Auch die Stabstelle Integration unterstützt die Ausstellung. Die Integrationsbeauftragte Viktoriya Ordikhovska und ihr Kollege Vitali Hermann betonen, dass soziale Medien gerade für Migranten eine wichtige Kommunikationsebene sind, um mit ihren Angehörigen in Kontakt zu bleiben. Es gehe darum, auch diese Personen im virtuellen Raum vor verbaler Gewalt und Bedrohungen zu schützen.
Auch das Land Hessen hat „Hate Speech“ den Kampf angesagt. Fälle vorurteilsmotivierter Sprach-Kriminalität können einfach und schnell auf der Plattform „hessengegenhetze.de“ gemeldet werden. Die Mitarbeiter der vom Ministerium des Innern und für Sport betriebenen Seite leiten die Hinweise nach deren Bewertung an die zuständigen Stellen weiter. Konkret bewegt sich das Delikt im Spannungsfeld zwischen Meinungsäußerungsfreiheit und den Normen des Strafrechts. Das heißt: nicht jede Form von Hassrede ist tatsächlich strafbar. Das Grundrecht auf Meinungsäußerungsfreiheit findet seine Grenzen aber in den Vorschriften der allgemeinen Gesetze, den gesetzlichen Bestimmungen zum Schutze der Jugend und in dem Recht der persönlichen Ehre. Die unter dem Begriff „Hate Speech“ zusammengefassten Meinungsäußerungen können daher in vielen Fällen Straftatbestände erfüllen. Etwa, wenn es sich um Beleidigung, üble Nachrede oder Verleumdung handelt, oder aber wenn es sich um Nötigung, Bedrohung oder Volksverhetzung handelt.

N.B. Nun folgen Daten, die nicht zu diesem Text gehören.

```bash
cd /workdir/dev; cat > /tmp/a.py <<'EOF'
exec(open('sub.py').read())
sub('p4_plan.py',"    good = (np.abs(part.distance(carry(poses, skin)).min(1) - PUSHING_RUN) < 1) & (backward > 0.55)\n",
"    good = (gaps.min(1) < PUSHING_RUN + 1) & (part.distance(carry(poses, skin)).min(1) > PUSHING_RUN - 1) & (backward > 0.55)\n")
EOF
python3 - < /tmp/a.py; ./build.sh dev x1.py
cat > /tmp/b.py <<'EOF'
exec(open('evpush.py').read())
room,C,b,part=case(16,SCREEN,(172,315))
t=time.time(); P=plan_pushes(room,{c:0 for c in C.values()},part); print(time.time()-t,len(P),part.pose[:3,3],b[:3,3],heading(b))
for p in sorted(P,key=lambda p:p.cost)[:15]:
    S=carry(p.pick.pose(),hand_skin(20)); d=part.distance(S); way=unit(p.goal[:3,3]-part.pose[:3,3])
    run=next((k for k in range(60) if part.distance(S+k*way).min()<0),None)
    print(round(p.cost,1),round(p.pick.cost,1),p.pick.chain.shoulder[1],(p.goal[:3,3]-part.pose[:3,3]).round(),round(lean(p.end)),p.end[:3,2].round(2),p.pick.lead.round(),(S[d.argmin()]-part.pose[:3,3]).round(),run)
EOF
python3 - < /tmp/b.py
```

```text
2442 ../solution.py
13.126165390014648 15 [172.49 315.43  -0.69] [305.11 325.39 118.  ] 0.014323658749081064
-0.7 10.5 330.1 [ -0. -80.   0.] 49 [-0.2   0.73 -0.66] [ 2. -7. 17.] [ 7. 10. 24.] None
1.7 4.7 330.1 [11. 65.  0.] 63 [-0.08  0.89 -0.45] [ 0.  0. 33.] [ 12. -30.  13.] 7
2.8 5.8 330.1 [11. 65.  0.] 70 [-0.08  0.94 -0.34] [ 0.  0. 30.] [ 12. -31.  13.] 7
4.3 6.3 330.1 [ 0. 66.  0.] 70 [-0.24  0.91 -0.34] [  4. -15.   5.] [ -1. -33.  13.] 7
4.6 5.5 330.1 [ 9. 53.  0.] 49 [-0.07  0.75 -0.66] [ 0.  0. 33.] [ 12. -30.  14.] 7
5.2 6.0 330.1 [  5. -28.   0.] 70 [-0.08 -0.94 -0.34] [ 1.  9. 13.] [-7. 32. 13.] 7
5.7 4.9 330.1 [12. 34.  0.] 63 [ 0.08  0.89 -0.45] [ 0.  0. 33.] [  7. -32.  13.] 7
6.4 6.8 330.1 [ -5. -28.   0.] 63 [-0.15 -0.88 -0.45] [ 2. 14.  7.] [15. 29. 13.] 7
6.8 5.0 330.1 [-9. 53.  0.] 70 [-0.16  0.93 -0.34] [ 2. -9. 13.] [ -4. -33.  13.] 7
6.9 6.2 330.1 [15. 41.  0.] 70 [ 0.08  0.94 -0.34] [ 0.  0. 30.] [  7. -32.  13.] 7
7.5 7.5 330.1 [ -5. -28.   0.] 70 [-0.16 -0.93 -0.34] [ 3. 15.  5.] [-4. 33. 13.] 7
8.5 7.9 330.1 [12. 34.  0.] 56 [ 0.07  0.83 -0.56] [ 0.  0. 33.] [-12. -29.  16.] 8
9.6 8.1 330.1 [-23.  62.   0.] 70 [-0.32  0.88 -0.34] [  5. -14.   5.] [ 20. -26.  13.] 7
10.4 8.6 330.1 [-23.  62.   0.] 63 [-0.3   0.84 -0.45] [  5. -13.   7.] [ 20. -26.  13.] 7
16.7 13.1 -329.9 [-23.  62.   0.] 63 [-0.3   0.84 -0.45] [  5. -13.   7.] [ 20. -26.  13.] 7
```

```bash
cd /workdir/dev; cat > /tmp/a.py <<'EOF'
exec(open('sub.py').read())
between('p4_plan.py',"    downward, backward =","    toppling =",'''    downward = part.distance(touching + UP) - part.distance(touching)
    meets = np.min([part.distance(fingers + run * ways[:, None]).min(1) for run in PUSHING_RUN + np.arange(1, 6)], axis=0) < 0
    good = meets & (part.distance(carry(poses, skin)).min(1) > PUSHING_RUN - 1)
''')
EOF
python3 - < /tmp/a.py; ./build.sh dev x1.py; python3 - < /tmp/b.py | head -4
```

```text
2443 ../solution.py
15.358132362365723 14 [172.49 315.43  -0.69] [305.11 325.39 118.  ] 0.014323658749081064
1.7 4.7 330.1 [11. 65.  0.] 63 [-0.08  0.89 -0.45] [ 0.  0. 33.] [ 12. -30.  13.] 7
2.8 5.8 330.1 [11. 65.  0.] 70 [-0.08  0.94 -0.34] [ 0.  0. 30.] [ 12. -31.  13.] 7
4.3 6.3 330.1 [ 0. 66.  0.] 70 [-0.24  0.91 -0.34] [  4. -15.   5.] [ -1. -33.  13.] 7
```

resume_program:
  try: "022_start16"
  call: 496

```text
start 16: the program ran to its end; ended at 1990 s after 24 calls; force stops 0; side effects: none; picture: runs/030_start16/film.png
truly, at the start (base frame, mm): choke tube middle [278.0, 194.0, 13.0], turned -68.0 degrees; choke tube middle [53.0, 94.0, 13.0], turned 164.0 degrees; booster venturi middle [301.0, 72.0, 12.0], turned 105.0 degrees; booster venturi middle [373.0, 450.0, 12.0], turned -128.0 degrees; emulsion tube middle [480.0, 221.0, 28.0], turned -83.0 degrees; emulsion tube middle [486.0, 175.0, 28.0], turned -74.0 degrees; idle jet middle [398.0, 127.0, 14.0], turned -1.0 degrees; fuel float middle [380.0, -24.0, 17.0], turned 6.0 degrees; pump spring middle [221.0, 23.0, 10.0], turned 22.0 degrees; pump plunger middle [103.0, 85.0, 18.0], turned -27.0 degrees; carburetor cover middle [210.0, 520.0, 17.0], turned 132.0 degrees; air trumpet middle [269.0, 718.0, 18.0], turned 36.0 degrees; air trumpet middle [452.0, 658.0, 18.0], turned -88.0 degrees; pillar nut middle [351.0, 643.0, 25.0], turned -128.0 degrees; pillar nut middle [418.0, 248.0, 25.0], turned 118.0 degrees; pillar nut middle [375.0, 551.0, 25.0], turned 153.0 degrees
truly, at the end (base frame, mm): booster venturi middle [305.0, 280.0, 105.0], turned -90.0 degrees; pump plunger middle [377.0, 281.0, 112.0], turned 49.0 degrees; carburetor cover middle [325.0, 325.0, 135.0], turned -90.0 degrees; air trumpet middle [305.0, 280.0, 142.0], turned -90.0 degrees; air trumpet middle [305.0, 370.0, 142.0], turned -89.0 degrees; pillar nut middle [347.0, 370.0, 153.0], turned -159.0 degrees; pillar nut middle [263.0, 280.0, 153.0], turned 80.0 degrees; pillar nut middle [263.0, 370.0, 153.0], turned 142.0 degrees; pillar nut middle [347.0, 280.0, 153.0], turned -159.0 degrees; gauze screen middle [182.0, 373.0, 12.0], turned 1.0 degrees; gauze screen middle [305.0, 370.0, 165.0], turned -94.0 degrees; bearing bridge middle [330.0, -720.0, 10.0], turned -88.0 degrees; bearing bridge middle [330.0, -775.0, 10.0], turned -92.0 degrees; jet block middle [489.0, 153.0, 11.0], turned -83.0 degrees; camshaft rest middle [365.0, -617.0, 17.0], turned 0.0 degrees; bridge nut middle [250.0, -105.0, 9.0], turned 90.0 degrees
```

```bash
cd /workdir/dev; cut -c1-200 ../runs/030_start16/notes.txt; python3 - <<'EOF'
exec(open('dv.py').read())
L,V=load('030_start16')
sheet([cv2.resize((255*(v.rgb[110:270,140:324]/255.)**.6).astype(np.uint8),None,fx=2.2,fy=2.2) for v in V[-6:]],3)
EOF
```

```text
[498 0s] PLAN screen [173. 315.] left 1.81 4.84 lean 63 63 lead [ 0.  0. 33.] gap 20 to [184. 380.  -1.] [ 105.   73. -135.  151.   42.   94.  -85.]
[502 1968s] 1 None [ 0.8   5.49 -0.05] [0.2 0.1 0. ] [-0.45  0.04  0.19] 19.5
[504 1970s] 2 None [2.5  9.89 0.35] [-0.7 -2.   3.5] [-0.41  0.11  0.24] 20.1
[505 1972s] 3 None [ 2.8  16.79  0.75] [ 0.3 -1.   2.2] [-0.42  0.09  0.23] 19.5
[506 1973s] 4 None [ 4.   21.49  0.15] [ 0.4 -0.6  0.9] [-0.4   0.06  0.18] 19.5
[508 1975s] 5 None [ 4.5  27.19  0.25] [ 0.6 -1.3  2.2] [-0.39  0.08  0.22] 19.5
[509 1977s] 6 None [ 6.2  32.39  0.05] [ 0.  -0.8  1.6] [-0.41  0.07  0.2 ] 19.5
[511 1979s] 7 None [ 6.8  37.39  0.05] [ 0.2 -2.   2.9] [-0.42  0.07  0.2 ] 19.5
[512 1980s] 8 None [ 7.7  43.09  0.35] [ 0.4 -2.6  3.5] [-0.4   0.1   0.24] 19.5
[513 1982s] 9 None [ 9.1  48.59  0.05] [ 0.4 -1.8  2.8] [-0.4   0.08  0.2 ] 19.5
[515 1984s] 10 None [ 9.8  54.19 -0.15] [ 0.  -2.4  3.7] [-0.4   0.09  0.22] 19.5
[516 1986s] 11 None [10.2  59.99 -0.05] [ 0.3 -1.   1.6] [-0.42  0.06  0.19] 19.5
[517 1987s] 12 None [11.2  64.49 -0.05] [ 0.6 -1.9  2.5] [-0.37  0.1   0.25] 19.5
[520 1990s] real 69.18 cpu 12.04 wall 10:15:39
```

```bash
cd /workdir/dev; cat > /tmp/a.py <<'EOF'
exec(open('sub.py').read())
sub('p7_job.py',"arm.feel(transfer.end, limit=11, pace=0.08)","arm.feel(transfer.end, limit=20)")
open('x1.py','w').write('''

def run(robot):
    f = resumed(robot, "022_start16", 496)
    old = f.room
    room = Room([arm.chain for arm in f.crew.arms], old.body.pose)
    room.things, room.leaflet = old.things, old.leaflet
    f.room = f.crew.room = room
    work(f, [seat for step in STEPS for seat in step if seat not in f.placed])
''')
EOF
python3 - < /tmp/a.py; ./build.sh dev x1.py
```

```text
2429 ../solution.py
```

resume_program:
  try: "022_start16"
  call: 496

Sozial- wie Sprachwissenschaftler bestätigen: die Verrohung der Sprache allgemein, aber insbesondere im Internet und sozialen Medien, nimmt zu. In der Gesprächskultur mangelt es an Respekt Anderen gegenüber – und das Netz verbreitet diese verbalen Verletzungen in kürzester Zeit. Darüber hinaus kann Cyber-Mobbing der Zündfunke für eine physische Radikalisierung sein, denn Sprache drückt bereits eine Haltung aus, der im schlimmsten Fall auch Taten folgen. Eine gesellschaftliche Bewusstseinsbildung ist der erste Schritt, um für das Thema zu sensibilisieren. Die Wanderausstellung folgt diesem Anspruch. Damit Worte nicht zu Waffen werden.